The rules assumed for these tables are six decks, dealer stands on soft 17, player may double on any two cards, player may double after splitting, player may resplit to three hands, no surrender, dealer peeks for blackjack. Under these rules, the house edge is 0.4140%.

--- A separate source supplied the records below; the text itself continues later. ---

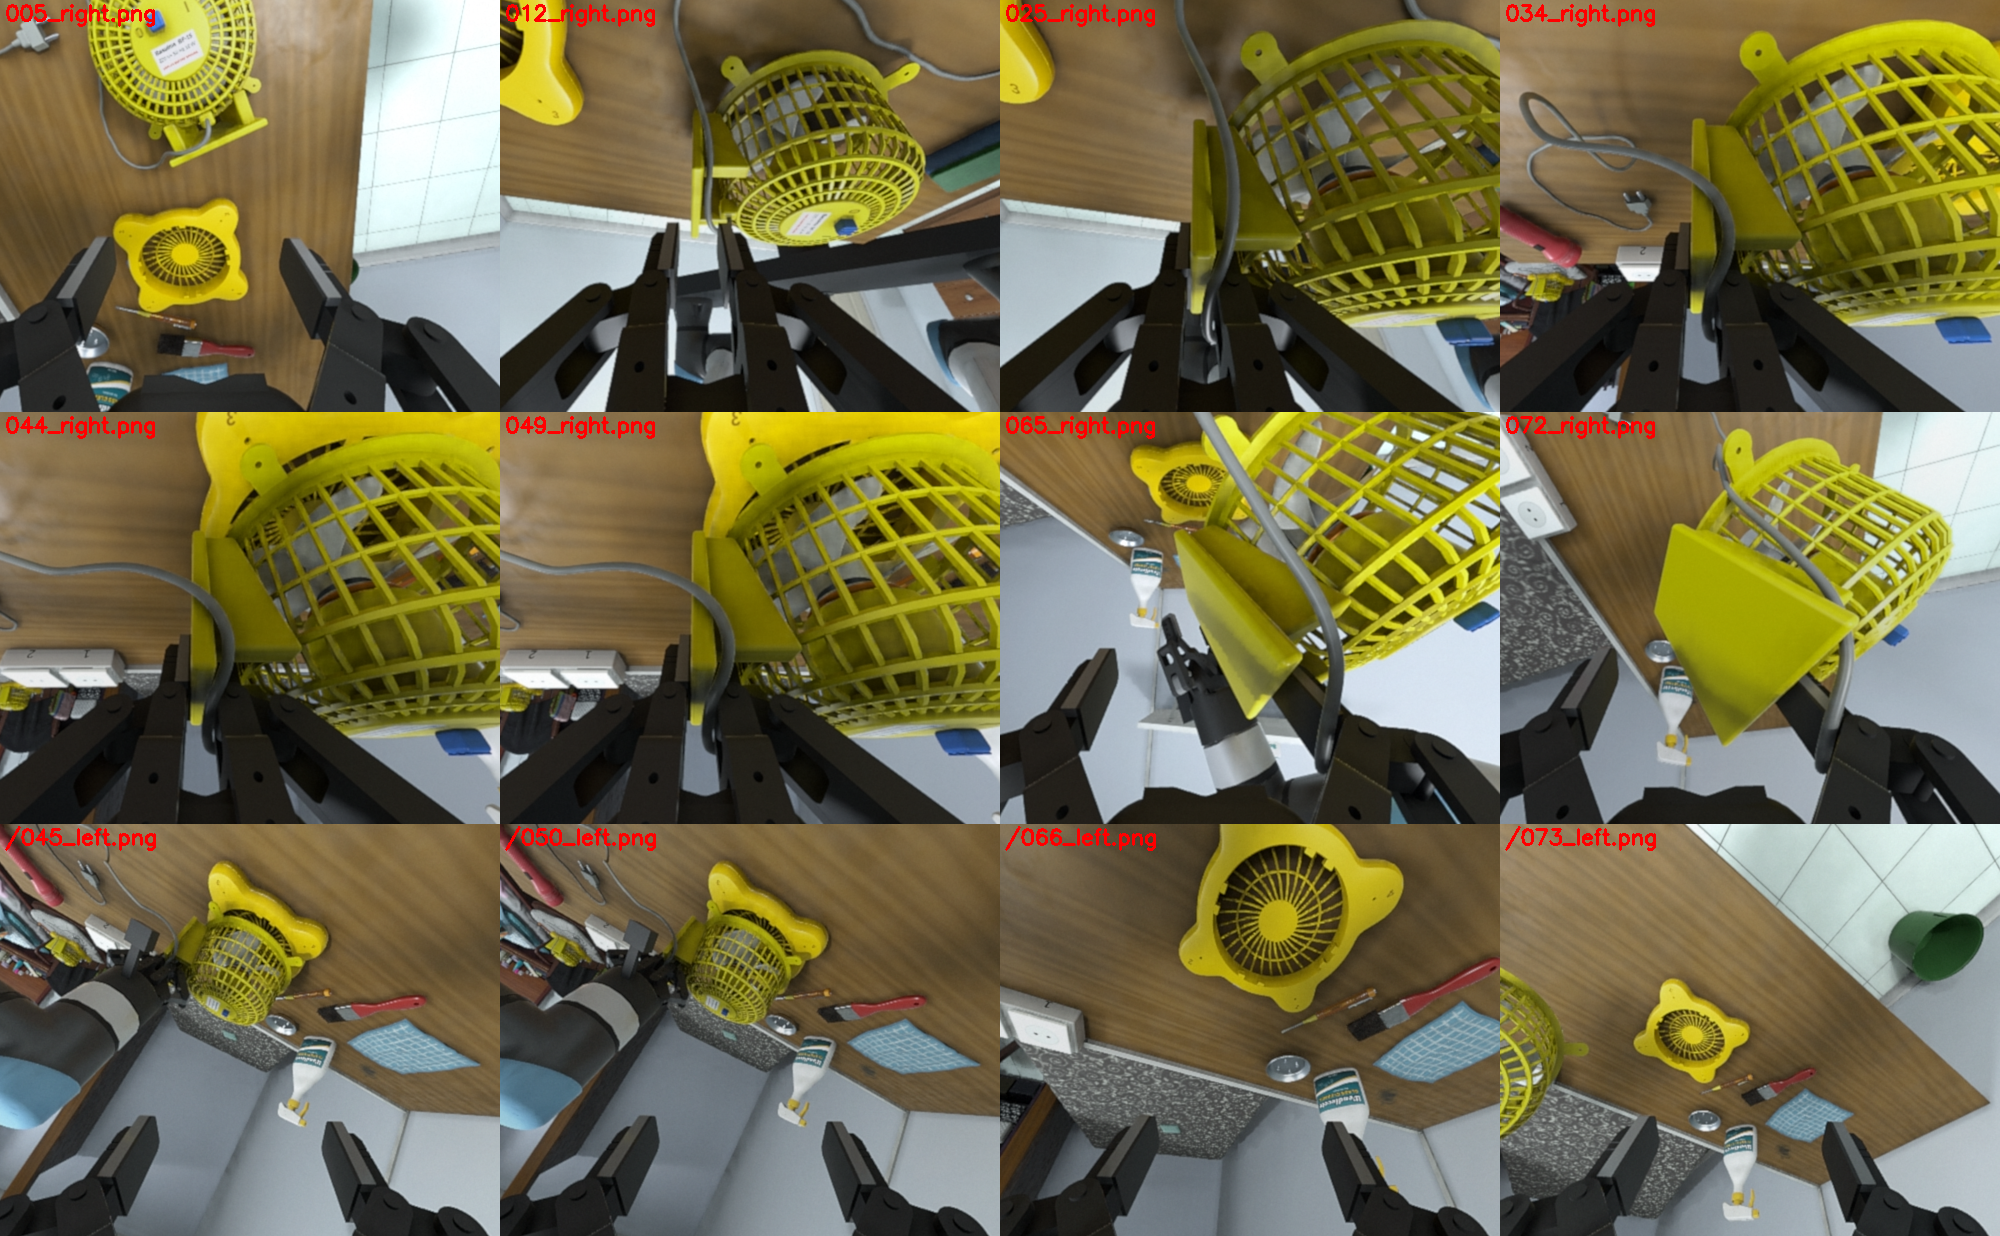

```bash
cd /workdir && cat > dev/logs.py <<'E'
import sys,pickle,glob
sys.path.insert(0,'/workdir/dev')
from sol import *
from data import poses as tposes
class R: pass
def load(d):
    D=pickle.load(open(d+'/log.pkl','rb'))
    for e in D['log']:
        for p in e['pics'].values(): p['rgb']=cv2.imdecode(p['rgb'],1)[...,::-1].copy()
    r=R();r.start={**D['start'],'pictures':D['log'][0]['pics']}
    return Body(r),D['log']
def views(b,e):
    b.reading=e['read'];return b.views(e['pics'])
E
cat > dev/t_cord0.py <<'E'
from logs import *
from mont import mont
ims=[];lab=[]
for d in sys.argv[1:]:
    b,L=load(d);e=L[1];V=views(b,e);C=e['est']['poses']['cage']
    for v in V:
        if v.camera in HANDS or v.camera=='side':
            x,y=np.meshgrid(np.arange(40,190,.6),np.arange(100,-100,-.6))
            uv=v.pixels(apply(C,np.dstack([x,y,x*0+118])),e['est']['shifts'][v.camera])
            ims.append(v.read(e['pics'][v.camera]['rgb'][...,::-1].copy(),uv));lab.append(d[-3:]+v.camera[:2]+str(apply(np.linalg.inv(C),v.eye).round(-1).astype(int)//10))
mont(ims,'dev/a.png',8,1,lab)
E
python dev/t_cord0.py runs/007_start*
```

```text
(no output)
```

Let's look at an example of how this table can be used. Assume that the player makes a deposit of $1000 to an online casino, and is required to bet through $5000 in action. If the player is to willing to play through 500 hands, then his average bet size would be $5000/500 = $10. The number of betting units would be $1000/$10 = 100. The table shows the risk of ruin is 0.01% for 102 units, so would be just over 0.01% for 100. Perhaps this is too conservative, so the player considers playing 200 hands. The bet size is now $5000/200 = $25. The number of units is $1000/$25 = 40. Interpolating the table shows the risk of ruin would be 1.5%.

Number of Hands to Play

Risk of Ruin 100 200 300 400 500 600 700 800 900
50% 7 11 14 16 18 20 22 24 25
40% 9 14 17 20 23 25 27 29 31
30% 12 17 21 25 28 31 33 36 38
20% 15 21 26 31 34 38 41 44 47
10% 19 27 34 39 44 48 53 57 60
5% 22 32 40 46 52 58 62 67 71
4% 23 34 42 49 55 60 65 70 75
3% 25 36 44 51 58 64 69 74 79
2% 27 38 47 55 62 68 74 79 84
1% 29 42 52 61 68 75 82 88 93
0.5% 32 46 57 66 74 82 89 95 101
0.25% 35 50 61 71 80 88 96 102 109
0.1% 38 54 67 77 87 95 104 111 118
0.01% 45 64 79 91 102 112 122 131 139

Number of Hands to Play

Risk of Ruin 1000 1200 1400 1600 1800 2000 2500 3000
50% 27 30 32 35 37 40 45 50
40% 33 37 40 43 46 49 56 62
30% 41 45 49 53 56 60 68 75
20% 50 55 60 65 69 73 83 92
10% 64 70 76 82 88 93 105 116
5% 76 83 90 97 104 110 124 137
4% 79 87 95 102 108 114 129 143
3% 83 92 100 107 114 121 136 151
2% 89 98 107 114 122 129 145 161
1% 99 108 118 126 134 142 160 177
0.5% 107 118 128 137 146 154 174 192
0.25% 115 126 137 147 156 166 187 206
0.1% 125 138 149 160 170 180 202 223
0.01% 148 162 175 188 198 212 236 261

Methodology

The tables above were created by random simulation. I have been asked several times for a general formula for other situations. Unfortunately there isn't any that I know of. Risk of ruin problems are mathematically usually very complicated. It is easier and more convincing to run a random simulation instead.